Für die Quantifizierung der bakteriellen Bindung an die VWF-Strings erstellen Sie Momentaufnahmen von Z-Stacks von mindestens 30 repräsentativen Feldansichten, die jeweils etwa 10 morphologisch intakte HUVEC enthalten, und zählen die Menge an Pneumokokken. Um die bakterielle Anhaftung nach fixierender Fixierung vor der immunfluoreszentorben Färbung zu bewerten, stoppen Sie den Fluss, entfernen Sie 10 Milliliter ECGMS-Medium aus den Pumpenspeichern, und fügen Sie 10 Milliliter PBS hinzu, die mit 5% Paraformaldehyd ergänzt werden, und gehen Sie entsprechend dem Manuskript vor. In diesem Protokoll beginnen die prinzipiellen experimentellen Schritte mit einer Vorkultivierung von primären Endothelzellen zur Subkonfluenz in Zellkulturkolben.

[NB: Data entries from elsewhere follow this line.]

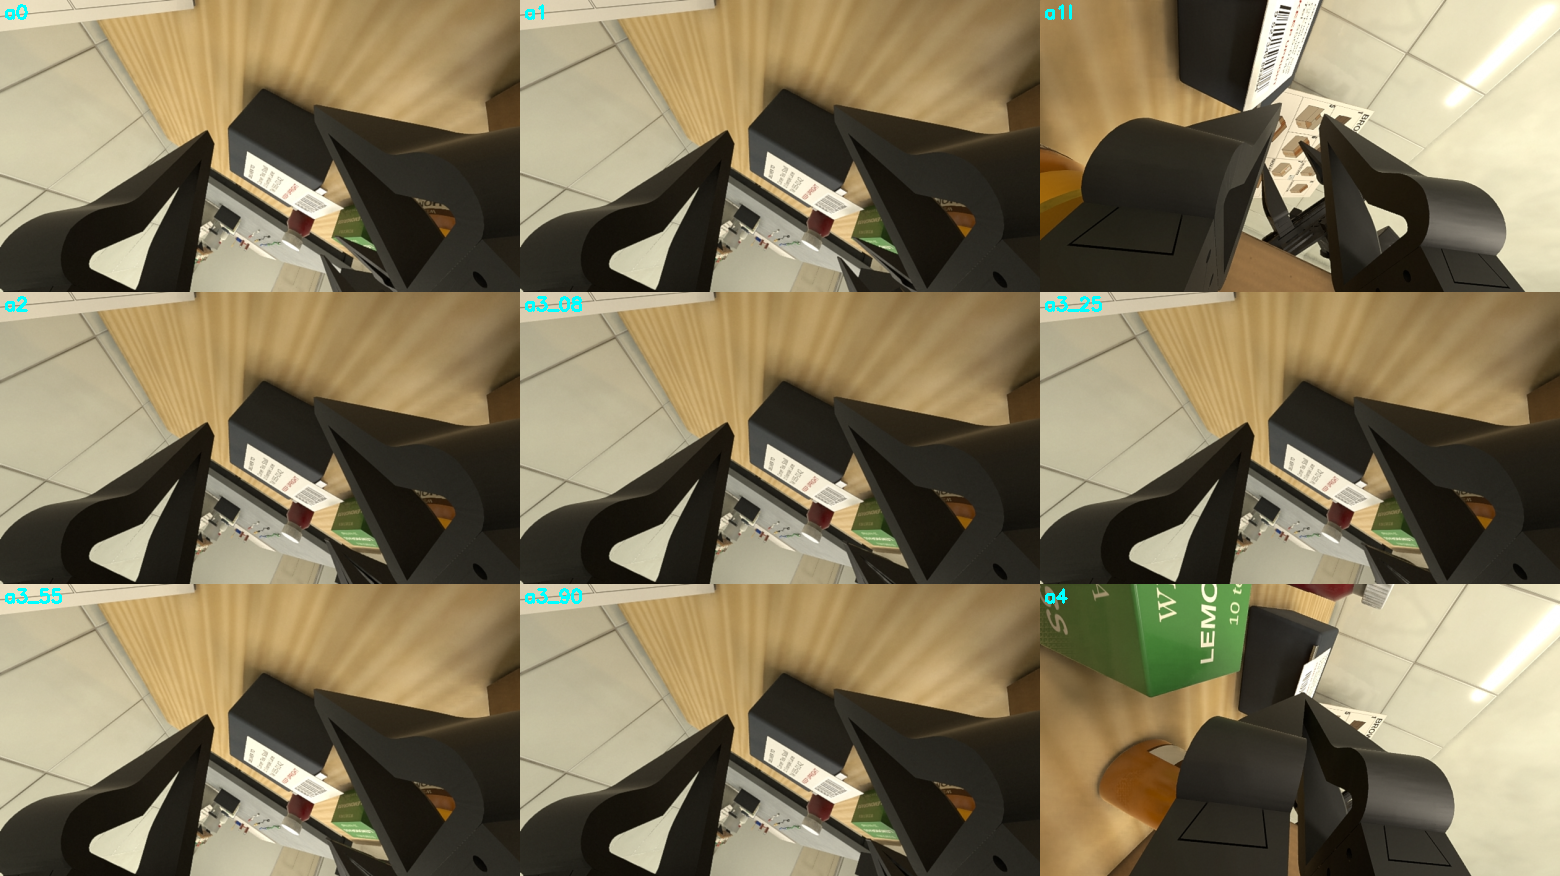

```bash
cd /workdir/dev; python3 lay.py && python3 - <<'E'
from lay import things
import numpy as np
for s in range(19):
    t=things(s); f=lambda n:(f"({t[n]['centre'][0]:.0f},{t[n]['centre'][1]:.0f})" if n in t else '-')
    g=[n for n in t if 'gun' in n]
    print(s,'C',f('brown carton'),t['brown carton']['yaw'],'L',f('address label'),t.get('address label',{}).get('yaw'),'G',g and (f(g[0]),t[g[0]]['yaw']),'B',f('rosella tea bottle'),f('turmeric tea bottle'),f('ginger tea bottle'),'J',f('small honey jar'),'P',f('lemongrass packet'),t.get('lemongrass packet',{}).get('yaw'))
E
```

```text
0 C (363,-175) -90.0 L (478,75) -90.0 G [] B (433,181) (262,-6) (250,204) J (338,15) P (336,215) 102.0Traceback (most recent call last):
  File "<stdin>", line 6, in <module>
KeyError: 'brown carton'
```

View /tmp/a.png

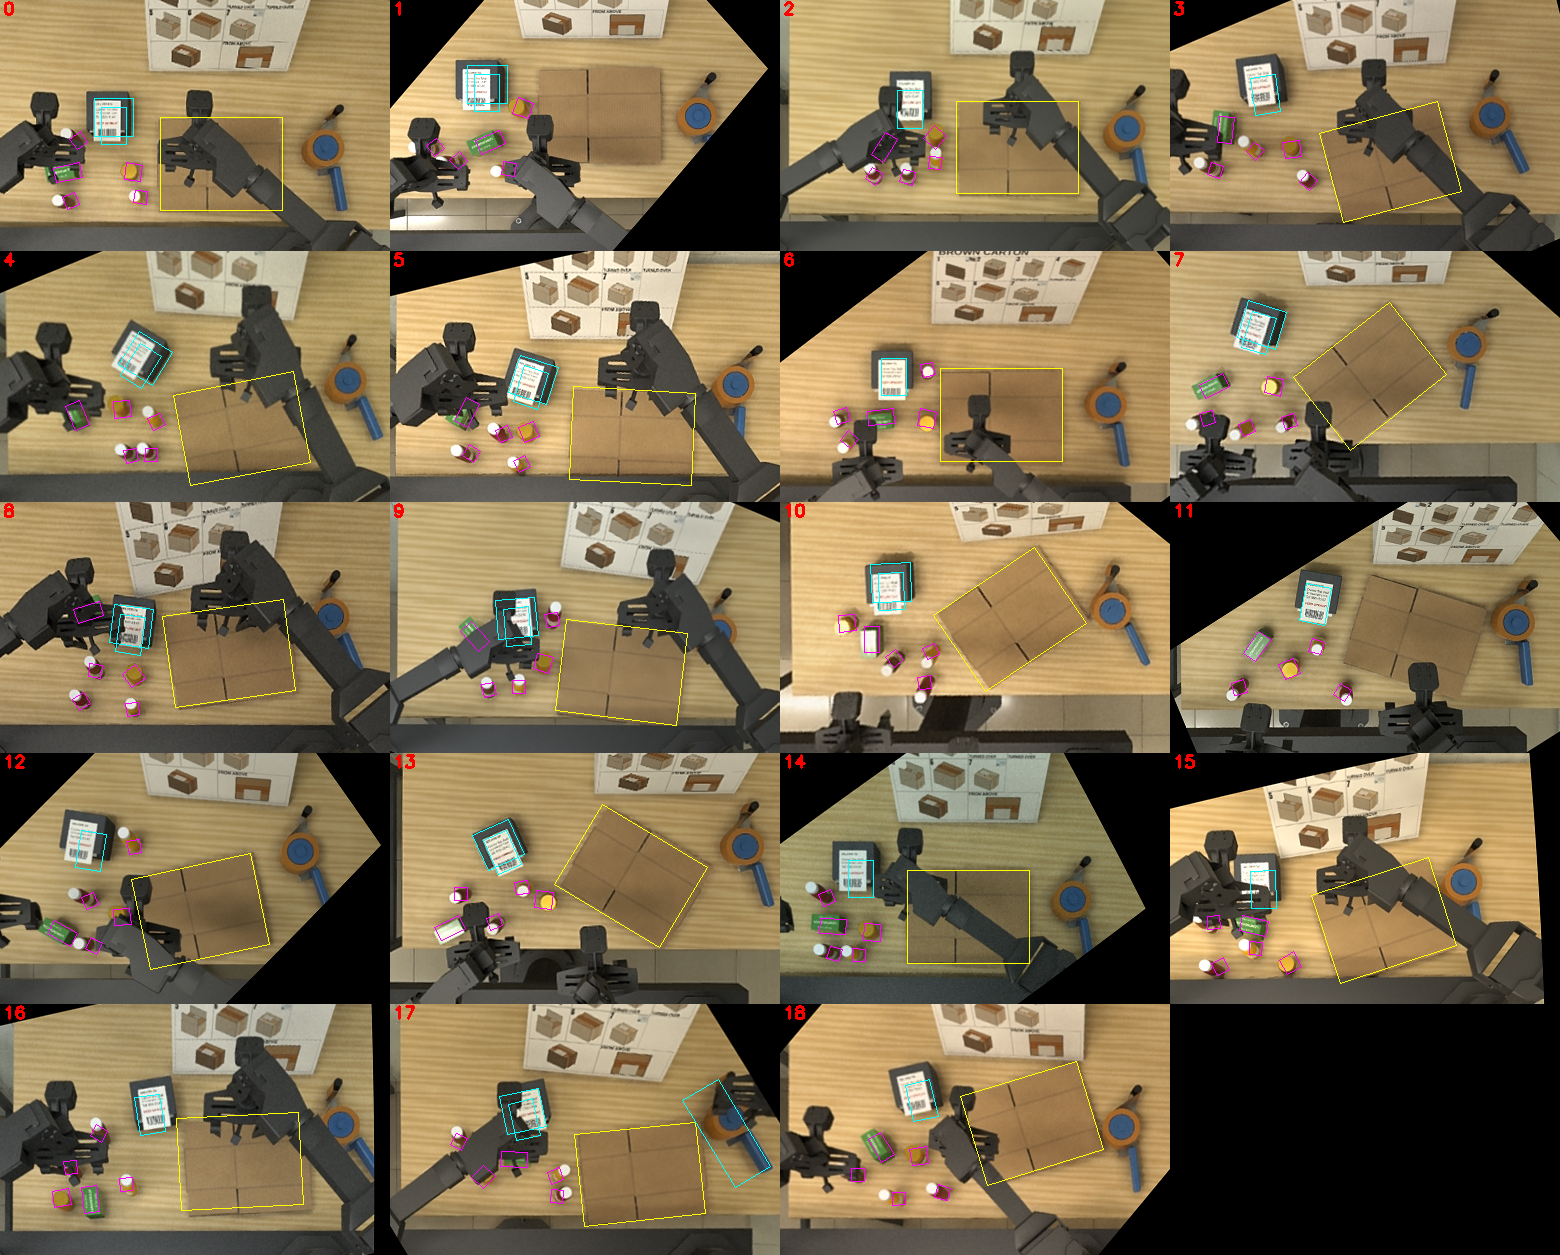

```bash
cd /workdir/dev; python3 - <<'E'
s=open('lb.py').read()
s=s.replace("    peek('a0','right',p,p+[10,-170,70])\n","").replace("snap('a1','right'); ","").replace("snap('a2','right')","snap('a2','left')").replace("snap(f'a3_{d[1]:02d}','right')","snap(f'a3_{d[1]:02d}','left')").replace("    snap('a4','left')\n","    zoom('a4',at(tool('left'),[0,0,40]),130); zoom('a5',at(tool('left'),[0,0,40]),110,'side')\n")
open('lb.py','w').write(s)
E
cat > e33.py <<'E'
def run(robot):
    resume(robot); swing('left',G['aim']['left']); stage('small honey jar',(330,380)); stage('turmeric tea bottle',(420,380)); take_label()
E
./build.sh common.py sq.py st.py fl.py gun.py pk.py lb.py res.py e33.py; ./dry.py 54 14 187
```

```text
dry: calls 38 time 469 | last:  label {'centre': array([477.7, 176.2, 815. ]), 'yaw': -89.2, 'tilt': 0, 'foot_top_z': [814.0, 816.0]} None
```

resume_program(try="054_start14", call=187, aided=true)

Die Zellen werden dann in einen gelatinebeschichteten Kanalschlitten gesät. Bakterien werden auf Agarplatten angebaut, gefolgt von der Kultivierung in einer komplexen flüssigen mittleren bis mittleren Logphase. Bei der mikrofluidischen Zellkultur ist ein Kanalschlitten mit Endothelzellen mit den Perfusionsröhren einer Fluideinheit des Pumpensystems verbunden und einem konstanten Durchfluss zur Zelldifferenzierung ausgesetzt.
Die Erzeugung der VWF-Strings wurde durch Histamin-Injektion bei einer Scherspannung von 10 Dynesekunden pro Quadratzentimeter induziert und mikroskopisch durch Immunfluoreszenzdetektion mit FITC-gekennzeichneten VWF-spezifischen Antikörpern überwacht. Nach Der Injektion von rotem Fluoreszenzprotein, das Bakterien in das zirkulierende Medium exzessiert, wurde die Pneumokokken-Anhaftung an den VWF-Strings mikroskopisch in Echtzeit durch Fluoreszenzemission bei 450 Nanometern visualisiert. Nach der Fixierung der Zellen mit PFA ermöglicht die Differentialimmunfluoreszenzfärbung die Visualisierung der bakteriellen Anhaftung an bestimmten Infektionszeitpunkten.
Der wichtigste Schritt dieses Verfahrens besteht darin, eine enge Zellbefestigung auf der Gleitfläche zu gewährleisten, indem physiologische Scherspannungsniveaus angepasst und extreme Pumpendruckschwankungen vermieden werden. Neben der mikroskopischen Visualisierung kann diese Technik zur Untersuchung der pharmakologischen Wirkungen neuer Antiinfektiva und auch zur Analyse der langzeitigen Folgen der gefäßvaskulären Infektionsprozesse eingesetzt werden. Dieses Pumpensystem durchdringt bakterielle Krankheitserreger durch Luftdruck, um eine Übertragung über Aerosole zu verhindern.
Es wird empfohlen, die Biosicherheitsvorkehrungen zu befolgen.